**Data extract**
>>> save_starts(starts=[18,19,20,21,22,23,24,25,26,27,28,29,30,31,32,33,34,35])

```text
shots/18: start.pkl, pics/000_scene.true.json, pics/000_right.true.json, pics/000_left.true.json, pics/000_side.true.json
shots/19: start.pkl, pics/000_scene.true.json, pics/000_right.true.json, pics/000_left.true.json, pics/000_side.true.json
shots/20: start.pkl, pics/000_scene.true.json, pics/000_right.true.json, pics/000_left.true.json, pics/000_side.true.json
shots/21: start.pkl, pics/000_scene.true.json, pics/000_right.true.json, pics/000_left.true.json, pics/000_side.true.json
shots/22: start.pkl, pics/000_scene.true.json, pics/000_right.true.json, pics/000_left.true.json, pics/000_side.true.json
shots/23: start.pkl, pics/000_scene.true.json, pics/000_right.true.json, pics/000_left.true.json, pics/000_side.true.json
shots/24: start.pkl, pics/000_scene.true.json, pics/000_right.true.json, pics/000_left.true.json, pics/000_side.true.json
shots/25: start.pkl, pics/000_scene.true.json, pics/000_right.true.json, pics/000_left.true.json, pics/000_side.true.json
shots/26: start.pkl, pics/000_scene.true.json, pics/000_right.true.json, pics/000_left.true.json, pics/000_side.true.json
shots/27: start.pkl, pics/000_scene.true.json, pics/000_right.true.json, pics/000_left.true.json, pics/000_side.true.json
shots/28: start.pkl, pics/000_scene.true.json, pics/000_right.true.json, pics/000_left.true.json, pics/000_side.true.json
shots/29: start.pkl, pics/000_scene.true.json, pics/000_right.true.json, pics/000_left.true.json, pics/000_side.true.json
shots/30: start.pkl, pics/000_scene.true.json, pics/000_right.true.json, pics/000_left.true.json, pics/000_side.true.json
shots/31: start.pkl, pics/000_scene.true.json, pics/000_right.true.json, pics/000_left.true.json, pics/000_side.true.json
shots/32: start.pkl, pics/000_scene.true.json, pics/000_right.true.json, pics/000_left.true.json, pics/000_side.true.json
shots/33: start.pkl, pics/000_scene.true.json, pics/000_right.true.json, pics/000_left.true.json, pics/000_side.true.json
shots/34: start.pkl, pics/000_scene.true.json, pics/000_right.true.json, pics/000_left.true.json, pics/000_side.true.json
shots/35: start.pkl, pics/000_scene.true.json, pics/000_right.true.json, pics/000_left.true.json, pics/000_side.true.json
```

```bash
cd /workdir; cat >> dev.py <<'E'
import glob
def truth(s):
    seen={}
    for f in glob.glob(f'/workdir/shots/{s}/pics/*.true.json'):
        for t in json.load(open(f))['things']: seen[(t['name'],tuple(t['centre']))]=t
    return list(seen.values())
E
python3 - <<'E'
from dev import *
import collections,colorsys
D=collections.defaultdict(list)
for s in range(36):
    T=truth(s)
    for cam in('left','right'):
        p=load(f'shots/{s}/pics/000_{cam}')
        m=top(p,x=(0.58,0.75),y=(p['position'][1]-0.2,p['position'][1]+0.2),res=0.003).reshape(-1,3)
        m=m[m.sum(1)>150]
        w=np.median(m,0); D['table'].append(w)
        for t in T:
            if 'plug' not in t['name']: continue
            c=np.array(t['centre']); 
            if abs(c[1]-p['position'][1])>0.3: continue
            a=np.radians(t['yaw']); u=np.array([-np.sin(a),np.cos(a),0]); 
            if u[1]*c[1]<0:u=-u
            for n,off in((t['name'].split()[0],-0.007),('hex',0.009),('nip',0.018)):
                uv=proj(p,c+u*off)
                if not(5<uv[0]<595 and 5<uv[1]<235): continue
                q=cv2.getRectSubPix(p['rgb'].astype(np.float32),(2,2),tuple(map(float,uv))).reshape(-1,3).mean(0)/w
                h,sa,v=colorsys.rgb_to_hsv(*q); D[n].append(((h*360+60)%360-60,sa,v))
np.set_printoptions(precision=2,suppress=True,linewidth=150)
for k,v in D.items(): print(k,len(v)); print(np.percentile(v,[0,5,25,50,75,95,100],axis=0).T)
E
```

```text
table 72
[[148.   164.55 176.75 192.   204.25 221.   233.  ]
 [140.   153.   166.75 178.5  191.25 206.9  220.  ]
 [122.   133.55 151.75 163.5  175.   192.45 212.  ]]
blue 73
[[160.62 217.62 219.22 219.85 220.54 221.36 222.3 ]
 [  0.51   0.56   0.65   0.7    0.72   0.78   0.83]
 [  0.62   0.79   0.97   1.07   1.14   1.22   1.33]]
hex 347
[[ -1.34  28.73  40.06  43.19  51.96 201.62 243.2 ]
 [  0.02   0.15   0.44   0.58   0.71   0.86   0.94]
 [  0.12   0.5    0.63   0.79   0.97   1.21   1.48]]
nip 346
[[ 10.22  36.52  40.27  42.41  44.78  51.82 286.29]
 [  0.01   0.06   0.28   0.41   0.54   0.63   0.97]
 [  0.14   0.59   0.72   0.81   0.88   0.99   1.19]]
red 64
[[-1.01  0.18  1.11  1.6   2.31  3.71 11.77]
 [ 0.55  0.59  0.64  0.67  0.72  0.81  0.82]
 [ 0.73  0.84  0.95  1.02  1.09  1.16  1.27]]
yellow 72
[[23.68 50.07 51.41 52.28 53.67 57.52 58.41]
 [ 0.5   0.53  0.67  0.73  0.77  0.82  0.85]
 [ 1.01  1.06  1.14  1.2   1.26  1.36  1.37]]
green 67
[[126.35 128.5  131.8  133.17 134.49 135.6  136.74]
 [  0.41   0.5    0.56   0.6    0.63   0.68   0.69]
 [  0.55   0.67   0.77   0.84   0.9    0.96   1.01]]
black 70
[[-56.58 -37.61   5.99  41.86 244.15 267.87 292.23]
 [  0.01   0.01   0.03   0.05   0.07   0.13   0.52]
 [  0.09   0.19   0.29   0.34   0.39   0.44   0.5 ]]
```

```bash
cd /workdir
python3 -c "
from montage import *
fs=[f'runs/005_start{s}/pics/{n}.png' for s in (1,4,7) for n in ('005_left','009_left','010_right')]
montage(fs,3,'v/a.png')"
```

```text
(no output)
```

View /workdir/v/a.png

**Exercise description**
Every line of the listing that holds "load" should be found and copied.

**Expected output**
        for t in json.load(open(f))['things']: seen[(t['name'],tuple(t['centre']))]=t
        p=load(f'shots/{s}/pics/000_{cam}')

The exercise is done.